I groan and slam my elbows into the desk. My hands cover my face. I don’t want to lose Jen. It feels to me that we aren’t finished yet, that our story together has more pages yet to fill.
What else could I have done? Could I have said it better, at a better time, in a different place? Should I have done something smaller and more subtle like making the wind blow, or should I have done something drastic like shape-shifting? Why have I done this so many times and still I don’t know what to do?
A voice from the open door jerks me upright.
“Head too heavy for you?”
Jen stands in the doorway, a tentative half-smile playing on her mouth. Her eyes remain cautious.
I jump up. My first instinct is to leap across the room and give her a hug, but I refrain. She exudes all the placidity of a frightened deer, ready to bolt at the slightest whiff of the wrong scent. I stay by my desk.
“I’m giving my neck a break. All these brains, you know.”
Jen chuckles quietly. I breathe again. So far, so good. She moves into the room and perches on the edge of my spare stool. I lower myself into my office chair slowly and smoothly to avoid startling her.
“Merry.” Jen stops, sighs, and speaks again. “Was it all a trick or a dream?”
I force my mouth into a smile that I’m sure doesn’t hide the concern in my eyes.
“Sorry, Jen. It was all real.”
Jen nods, slowly at first, but then finishes with a decisive head bob.
“Okay. The world just got a lot weirder. I can handle that. I think.” She straightens her shoulders and sits up taller. “You know what you’re going to do now, Merry?”
“Anything,” I say. I mean it, too. If something I can do will keep Jen in my life, I will gladly do it.

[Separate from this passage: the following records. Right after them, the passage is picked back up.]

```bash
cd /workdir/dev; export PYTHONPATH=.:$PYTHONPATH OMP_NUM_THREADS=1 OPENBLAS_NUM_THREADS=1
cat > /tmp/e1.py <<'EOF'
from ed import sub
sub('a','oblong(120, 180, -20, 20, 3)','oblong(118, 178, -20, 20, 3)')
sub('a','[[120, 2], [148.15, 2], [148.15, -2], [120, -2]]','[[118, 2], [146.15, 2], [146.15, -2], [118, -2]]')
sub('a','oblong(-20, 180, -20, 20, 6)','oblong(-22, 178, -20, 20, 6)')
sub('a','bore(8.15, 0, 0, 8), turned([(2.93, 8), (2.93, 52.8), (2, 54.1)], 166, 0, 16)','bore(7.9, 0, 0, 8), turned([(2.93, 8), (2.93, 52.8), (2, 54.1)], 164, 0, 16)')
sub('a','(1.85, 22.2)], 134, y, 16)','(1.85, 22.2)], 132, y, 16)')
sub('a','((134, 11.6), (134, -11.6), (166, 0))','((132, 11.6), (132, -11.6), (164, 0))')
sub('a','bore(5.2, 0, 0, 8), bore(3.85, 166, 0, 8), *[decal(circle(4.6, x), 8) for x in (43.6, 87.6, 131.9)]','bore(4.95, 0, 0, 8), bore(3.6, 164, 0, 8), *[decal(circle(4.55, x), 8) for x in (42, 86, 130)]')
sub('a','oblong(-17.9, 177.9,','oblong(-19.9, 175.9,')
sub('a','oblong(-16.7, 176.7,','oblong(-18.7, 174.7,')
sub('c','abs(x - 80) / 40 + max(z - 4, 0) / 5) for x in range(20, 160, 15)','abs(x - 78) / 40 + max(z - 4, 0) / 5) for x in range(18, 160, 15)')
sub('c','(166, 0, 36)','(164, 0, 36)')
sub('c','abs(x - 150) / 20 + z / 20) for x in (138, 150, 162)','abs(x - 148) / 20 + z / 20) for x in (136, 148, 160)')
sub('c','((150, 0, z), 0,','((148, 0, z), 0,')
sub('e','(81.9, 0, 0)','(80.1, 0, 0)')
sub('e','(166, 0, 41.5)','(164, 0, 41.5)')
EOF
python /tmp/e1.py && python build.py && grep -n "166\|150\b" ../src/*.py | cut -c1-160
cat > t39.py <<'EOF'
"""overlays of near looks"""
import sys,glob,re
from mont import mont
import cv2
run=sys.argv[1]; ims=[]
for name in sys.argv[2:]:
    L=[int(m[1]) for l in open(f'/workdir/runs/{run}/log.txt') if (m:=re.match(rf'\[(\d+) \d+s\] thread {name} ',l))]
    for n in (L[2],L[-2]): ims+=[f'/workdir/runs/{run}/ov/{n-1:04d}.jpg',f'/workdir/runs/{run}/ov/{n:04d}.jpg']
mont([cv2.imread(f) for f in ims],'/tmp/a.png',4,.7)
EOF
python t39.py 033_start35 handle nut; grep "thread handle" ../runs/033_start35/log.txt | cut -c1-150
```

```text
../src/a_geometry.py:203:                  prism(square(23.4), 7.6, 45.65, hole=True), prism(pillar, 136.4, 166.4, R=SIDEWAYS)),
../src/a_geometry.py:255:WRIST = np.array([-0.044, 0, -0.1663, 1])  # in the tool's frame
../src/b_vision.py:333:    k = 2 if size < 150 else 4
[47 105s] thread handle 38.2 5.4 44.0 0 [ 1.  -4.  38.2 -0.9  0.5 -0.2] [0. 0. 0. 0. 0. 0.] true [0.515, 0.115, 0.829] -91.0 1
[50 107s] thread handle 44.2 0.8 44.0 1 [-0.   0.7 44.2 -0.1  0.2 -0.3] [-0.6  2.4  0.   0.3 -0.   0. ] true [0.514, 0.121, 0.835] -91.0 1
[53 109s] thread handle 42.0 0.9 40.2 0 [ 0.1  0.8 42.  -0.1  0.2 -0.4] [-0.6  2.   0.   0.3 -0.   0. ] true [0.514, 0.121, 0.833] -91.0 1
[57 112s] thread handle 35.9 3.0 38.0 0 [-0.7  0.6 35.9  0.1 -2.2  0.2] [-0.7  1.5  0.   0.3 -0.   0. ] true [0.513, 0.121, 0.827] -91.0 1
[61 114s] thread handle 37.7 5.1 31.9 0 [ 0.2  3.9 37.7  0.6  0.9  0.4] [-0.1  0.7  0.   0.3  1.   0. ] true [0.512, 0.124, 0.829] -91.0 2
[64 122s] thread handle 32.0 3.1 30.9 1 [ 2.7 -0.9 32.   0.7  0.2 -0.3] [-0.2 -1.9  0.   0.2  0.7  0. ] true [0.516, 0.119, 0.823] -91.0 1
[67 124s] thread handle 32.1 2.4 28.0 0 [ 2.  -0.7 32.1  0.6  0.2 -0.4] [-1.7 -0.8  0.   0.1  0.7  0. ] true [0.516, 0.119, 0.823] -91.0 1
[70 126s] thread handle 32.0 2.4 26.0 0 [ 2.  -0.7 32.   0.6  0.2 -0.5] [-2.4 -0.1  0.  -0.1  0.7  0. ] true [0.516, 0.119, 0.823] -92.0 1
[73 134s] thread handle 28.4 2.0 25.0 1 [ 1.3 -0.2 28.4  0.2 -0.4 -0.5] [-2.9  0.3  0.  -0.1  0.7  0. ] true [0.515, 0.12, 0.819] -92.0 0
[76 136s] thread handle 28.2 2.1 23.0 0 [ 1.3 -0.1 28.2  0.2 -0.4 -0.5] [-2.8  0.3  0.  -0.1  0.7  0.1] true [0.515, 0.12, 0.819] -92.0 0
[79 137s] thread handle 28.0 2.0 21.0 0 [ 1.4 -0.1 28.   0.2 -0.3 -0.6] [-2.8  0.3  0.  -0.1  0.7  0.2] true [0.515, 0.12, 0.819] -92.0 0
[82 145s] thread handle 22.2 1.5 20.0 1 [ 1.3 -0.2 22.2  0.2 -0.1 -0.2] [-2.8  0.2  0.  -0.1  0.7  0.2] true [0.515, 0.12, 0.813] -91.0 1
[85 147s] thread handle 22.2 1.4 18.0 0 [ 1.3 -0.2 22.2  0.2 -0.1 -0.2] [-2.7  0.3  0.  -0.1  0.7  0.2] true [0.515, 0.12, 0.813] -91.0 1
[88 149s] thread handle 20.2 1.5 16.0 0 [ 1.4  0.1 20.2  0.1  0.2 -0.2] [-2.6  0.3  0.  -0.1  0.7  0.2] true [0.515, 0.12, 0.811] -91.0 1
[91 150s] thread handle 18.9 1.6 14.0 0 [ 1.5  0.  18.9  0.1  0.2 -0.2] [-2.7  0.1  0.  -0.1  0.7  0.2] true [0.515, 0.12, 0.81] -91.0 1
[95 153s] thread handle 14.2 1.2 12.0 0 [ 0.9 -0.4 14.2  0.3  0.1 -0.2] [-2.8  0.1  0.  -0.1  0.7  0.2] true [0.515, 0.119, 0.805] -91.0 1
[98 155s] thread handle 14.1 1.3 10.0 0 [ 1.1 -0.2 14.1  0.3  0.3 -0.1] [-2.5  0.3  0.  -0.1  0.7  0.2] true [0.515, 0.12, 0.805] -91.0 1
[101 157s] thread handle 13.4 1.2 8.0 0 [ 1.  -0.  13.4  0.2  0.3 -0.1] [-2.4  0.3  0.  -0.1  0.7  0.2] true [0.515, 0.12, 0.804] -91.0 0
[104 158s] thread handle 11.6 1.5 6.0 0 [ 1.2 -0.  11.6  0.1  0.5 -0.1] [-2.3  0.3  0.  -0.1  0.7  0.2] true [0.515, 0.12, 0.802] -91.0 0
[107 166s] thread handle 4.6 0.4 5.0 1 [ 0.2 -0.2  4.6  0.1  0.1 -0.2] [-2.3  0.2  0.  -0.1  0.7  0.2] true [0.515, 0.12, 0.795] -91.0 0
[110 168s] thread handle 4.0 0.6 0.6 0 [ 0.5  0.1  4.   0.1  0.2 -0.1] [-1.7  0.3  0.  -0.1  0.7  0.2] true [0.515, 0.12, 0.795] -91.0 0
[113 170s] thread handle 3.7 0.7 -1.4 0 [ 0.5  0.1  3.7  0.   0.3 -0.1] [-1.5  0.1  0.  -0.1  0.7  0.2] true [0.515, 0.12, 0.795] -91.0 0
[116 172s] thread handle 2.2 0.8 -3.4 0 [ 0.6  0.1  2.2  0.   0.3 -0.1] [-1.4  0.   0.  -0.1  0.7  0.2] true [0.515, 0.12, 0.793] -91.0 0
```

“We’re going to go out. You’re going to buy me a mocha and a very large doughnut. With sprinkles. Then we’re going to a quiet park bench by the ocean and you’re going to tell me everything.” She nods again and gives me a look as if daring me to contradict.
“Mocha, doughnut, sprinkles, bench. Absolutely.” And I will tell her everything I can about the lauvan without going into my history. Maybe one day. But that’s another very large burden that she doesn’t need to bear, not today.
We stand and Jen moves to the door.
“Jen?”
She turns and waits. I try to formulate my thoughts into words.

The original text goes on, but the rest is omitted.